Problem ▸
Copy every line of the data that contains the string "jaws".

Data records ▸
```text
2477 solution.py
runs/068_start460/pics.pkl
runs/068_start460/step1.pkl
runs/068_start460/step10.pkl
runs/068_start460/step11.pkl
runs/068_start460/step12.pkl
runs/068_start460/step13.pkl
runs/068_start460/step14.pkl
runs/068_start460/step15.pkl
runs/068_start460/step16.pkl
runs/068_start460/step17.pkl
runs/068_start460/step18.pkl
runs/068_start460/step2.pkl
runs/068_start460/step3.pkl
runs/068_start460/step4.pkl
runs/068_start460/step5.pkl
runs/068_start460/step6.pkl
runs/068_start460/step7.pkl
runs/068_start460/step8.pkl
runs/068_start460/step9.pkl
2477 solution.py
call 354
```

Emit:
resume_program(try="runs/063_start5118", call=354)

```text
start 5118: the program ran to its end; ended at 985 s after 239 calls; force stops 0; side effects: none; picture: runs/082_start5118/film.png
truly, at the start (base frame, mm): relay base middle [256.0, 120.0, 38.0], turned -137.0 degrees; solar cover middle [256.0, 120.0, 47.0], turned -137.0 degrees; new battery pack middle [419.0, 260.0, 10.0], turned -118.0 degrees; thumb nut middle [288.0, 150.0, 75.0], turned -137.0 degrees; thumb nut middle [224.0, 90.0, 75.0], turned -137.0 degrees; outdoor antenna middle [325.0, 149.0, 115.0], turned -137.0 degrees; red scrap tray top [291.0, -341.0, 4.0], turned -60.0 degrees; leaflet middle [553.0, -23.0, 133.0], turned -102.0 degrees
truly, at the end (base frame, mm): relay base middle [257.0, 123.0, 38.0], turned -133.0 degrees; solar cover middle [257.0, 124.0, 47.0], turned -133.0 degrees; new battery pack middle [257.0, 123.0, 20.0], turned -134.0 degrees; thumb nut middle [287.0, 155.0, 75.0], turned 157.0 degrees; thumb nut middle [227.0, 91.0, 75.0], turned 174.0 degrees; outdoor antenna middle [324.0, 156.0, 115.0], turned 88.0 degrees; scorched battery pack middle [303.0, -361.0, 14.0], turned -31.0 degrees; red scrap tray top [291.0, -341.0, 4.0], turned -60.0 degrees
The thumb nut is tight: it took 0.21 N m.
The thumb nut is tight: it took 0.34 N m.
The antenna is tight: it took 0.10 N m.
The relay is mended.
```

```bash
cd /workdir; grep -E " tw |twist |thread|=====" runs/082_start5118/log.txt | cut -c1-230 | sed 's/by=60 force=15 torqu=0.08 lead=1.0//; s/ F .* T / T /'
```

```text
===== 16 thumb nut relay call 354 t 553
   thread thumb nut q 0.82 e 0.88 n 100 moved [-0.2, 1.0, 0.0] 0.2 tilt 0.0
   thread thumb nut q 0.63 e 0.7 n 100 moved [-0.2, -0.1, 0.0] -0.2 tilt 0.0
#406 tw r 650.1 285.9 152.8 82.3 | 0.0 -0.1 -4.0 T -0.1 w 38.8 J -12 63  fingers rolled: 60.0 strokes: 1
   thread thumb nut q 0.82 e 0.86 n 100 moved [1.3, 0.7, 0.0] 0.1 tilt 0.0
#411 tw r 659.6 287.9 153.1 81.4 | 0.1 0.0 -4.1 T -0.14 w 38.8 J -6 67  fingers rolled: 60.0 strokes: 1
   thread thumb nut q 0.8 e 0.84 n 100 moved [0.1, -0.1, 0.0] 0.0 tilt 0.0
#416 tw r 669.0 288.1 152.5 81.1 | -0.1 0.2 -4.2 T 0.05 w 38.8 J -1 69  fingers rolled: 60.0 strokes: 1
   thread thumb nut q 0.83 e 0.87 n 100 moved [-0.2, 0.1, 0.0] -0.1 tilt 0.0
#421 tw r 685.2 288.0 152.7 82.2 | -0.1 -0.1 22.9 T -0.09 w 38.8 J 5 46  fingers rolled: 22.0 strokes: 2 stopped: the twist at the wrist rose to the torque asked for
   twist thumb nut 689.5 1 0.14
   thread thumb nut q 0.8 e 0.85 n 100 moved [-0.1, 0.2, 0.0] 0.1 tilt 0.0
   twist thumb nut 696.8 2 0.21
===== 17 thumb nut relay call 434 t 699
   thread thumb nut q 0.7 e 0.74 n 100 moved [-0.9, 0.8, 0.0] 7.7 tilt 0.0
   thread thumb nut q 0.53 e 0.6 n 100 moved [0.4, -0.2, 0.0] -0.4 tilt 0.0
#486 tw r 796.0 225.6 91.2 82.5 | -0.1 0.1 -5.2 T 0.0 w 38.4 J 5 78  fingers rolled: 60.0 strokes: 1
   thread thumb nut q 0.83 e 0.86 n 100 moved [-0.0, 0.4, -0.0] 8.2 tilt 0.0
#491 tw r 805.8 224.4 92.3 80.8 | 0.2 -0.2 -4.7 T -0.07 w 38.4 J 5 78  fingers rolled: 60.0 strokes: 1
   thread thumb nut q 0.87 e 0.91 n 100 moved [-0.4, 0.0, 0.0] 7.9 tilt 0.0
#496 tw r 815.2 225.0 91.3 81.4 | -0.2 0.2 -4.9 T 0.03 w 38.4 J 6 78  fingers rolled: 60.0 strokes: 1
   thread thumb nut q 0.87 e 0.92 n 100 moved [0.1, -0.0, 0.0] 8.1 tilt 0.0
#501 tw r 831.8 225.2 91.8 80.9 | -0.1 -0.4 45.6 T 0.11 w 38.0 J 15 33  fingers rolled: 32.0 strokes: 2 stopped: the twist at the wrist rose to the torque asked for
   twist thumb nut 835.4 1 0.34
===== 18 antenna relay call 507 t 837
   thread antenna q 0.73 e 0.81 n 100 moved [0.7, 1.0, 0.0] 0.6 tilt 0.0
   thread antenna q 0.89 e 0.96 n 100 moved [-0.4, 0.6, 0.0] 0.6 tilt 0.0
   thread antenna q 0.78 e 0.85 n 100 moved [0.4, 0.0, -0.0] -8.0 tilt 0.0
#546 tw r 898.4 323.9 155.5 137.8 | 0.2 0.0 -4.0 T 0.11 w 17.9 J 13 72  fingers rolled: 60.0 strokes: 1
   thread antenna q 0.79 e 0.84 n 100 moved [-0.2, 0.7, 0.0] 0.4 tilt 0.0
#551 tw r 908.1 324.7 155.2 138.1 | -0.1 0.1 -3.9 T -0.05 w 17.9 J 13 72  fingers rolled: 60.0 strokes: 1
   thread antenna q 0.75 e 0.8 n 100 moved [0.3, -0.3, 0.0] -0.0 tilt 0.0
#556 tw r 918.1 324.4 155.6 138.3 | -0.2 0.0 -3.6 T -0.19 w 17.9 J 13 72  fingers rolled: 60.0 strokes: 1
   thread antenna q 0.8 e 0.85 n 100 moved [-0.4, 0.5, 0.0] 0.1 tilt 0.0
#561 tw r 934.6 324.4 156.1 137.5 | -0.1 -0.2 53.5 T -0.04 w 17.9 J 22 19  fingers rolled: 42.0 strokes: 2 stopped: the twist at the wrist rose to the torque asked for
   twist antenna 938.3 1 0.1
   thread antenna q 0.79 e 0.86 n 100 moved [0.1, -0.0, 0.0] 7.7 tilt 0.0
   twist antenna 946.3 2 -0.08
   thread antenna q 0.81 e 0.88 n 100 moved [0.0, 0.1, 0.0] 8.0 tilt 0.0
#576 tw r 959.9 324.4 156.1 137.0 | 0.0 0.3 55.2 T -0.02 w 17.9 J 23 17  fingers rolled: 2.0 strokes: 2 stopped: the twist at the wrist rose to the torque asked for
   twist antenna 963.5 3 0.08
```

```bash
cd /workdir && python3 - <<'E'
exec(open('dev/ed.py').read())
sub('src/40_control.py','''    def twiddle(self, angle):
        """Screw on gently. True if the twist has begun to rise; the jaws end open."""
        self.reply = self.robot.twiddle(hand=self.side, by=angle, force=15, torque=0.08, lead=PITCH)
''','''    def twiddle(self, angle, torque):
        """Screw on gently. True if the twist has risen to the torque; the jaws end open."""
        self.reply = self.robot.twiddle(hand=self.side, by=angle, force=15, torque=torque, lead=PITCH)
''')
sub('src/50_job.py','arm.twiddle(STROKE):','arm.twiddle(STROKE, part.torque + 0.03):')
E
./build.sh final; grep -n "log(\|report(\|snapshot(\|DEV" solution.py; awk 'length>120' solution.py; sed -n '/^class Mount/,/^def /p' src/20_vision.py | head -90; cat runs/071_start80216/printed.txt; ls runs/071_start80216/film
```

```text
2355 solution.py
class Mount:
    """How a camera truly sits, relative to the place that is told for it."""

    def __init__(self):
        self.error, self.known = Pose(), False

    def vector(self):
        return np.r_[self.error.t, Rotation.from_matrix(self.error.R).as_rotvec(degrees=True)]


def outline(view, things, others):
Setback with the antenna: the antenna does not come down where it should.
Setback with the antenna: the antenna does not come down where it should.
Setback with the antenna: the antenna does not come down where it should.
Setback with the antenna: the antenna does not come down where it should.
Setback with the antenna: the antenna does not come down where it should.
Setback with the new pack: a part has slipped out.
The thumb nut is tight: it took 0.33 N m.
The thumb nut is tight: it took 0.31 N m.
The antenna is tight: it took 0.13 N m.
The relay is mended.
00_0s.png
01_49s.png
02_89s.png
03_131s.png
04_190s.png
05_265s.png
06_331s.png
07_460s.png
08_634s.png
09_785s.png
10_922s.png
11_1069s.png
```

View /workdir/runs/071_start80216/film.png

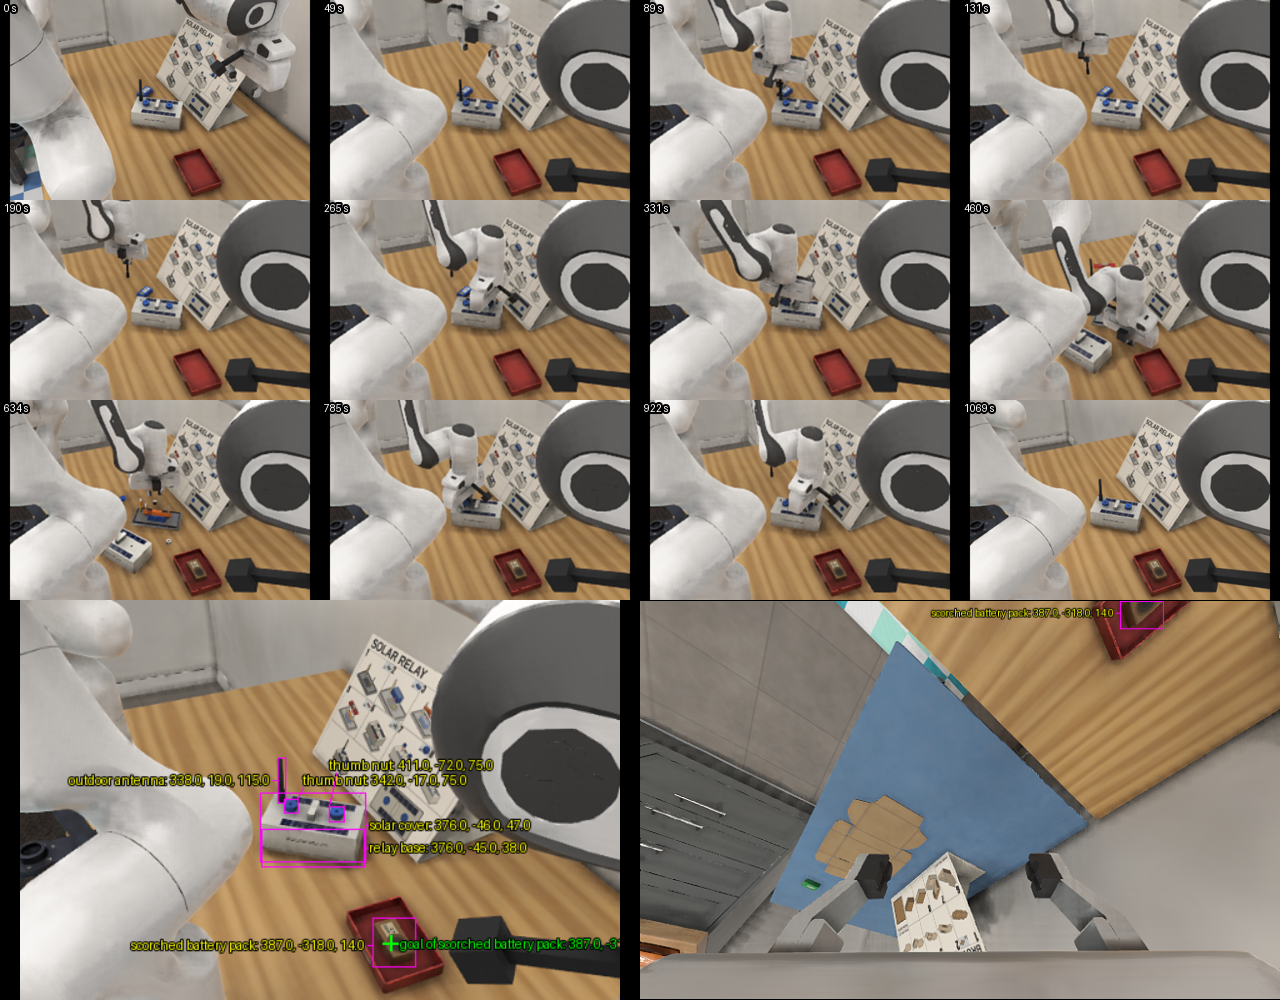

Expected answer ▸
        """Screw on gently. True if the twist has begun to rise; the jaws end open."""
        """Screw on gently. True if the twist has risen to the torque; the jaws end open."""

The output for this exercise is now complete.